How home loan rates rise

Fixed, 30-year mortgage rates aren’t directly tied to the Fed’s funds rate, but are tied to 10-year Treasury rates rather than the short-term rates the Fed controls, says Bill Kusman, mortgage president at First Bank. These Treasury rates move on expectations in the market and economic indicators, Kusman says, along with indicators from the Fed.

As of early January, or less than 30 days after the Fed’s rate increase, mortgage rates remained flat.. Mortgage rates are expected to rise, but not at a fast rate, Kusman says.

“Just because the Fed moves, it has no direct correlation to what interest rates will be,” Kusman says.

What could make long-term mortgage rates go up more is if the Fed continues increasing interest rates, he says.

A potential bigger impact, he says, is if inflation is muted and unemployment numbers rise, which could cause interest rates to drop.

While other economic indicators affect mortgage interest rates, the rates closely follow Treasury bills, and rising rates should be seen as a good thing, overall, says Dave Gorman, a Bank of America regional sales executive for the Pacific Northwest.

“If rates are going up, you’re generally seeing an economy improving,” Gorman says.

How higher rates affect home loan

A 0.25 percent increase in mortgage rates doesn’t amount to much in dollars and cents.

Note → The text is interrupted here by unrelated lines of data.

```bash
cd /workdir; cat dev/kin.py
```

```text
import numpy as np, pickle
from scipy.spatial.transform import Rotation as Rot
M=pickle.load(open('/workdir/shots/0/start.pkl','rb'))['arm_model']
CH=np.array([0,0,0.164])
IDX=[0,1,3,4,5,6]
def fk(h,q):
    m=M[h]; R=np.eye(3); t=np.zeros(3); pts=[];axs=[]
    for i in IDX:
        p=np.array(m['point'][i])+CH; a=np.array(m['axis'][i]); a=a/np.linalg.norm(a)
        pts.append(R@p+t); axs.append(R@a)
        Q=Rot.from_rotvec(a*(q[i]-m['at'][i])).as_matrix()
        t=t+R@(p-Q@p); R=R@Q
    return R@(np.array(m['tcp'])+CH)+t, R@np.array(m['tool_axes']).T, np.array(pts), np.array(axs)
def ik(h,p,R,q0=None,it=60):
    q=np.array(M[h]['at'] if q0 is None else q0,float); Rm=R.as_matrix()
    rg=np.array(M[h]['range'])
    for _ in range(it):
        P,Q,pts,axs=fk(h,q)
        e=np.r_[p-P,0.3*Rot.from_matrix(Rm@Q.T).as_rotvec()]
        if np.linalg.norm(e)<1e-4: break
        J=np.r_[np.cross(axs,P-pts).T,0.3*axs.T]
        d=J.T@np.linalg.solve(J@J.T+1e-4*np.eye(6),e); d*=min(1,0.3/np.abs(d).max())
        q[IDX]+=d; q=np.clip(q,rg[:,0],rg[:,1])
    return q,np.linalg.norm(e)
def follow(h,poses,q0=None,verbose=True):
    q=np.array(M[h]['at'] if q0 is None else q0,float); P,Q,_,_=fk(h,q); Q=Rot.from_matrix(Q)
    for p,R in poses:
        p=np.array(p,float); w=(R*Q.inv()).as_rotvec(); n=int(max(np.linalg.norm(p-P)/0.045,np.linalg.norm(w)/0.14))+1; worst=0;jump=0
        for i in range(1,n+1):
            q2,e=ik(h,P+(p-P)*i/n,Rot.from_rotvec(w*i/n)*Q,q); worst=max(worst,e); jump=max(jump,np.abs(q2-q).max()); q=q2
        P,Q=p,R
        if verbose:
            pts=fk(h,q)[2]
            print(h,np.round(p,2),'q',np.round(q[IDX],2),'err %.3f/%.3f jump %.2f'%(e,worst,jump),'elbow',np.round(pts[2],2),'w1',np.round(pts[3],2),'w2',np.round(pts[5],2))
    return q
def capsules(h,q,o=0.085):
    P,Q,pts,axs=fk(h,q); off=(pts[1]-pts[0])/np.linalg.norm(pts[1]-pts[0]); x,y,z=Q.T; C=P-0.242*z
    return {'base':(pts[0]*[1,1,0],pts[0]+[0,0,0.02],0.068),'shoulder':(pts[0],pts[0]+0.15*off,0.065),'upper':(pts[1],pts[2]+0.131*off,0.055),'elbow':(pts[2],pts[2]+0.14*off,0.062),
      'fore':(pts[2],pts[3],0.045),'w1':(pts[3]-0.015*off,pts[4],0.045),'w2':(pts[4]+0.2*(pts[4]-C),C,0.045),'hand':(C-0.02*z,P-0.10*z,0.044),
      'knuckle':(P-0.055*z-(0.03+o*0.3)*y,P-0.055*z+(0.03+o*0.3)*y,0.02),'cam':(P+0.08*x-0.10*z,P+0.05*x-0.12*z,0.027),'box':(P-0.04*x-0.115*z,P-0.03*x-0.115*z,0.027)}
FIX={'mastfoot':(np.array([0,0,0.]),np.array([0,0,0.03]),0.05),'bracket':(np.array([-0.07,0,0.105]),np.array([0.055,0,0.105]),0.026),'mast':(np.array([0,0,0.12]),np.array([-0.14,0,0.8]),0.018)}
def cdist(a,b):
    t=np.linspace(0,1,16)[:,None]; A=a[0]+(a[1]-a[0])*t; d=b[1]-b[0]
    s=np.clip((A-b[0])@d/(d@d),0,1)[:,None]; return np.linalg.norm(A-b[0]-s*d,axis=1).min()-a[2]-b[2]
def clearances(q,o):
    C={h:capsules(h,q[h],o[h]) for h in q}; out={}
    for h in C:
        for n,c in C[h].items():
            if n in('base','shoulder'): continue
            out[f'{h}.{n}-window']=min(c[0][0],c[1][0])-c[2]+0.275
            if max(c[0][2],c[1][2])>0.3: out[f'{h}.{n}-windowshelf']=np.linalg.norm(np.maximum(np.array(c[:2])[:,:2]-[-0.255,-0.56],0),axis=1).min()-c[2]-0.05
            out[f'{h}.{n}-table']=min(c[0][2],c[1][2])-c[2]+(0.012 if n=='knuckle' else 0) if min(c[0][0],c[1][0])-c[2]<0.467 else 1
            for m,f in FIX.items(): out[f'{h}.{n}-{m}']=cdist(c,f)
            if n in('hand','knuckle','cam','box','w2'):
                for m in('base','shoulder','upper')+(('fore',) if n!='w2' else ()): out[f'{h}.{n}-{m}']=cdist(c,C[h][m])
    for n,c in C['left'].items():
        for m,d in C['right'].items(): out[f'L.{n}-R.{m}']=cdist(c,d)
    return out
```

For a $250,000 home loan, such an interest rate increase equates to $35 more per month in mortgage payments, Gorman says.

“A gradual, small increase over time isn’t going to diminish borrowers’ buying power,” he says.

Interest rates are still at historical lows, so consumers who are worried about a 0.25 percent rate increase may not be the right financial position to buy a home, Gorman says. “The cost of borrowing money right now is tremendously low,” he says.

People should buy a home they can afford, Gorman says, and not base affordability on if interest rates rise. Your circumstances determine when you should buy a house, not the economy, he says. “Not everyone can afford a home at all times,” he says.

“I never think it’s right to time the market at the best time and the best rate,” Gorman says.

Short-term rate effects

Adjustable rate mortgages, or ARMs, more closely follow Fed moves and are rising more rapidly than fixed-rate mortgages, Kusman says.

Since October, five-year ARMs are up 0.375 to 0.50 percent through early January to 3 percent, he says.

A bigger increase of 0.75 percent increases a monthly mortgage payment on a $200,000 loan by $83, Kusman says. ARMs are currently about 0.75 percent less than 30-year fixed rates, which is the gap where ARMs are a better deal, he says.

But if the Fed continues raising interest rates, fewer homeowners will want to refinance their home loans, Kusman says, though they may want to get out of rising ARMs.

Harder to qualify for loans

Another possible result of higher interest rates is that with higher payments, more people may drop out of the housing market because they can’t afford the higher payments or they don’t qualify for a higher loan.

“As rates go up, fewer people will qualify for mortgages,” Kusman says.

Higher home loan payments can increase a debt-to-income ratio, preventing some people from qualifying for a loan.

Will home price gains slow?

Having less buying power could slow the rise of home prices, as fewer people shop for homes.

“I think it is definitely going to slow things down a little bit, but that’s a healthy thing,” says DeBianchi, the real estate agent.

That could lead to less competition in hot markets, potentially lessening home price increases and making homes a bit more affordable even as loan costs increase. For fence-sitters, it can be motivation to buy a home at interest rates that are still at historical lows.

Don’t expect rapid interest rate hikes. The Fed has forecast that interest rates will rise by a quarter-point roughly every three months this year, a gradual rise that may take some time to hit mortgage rates.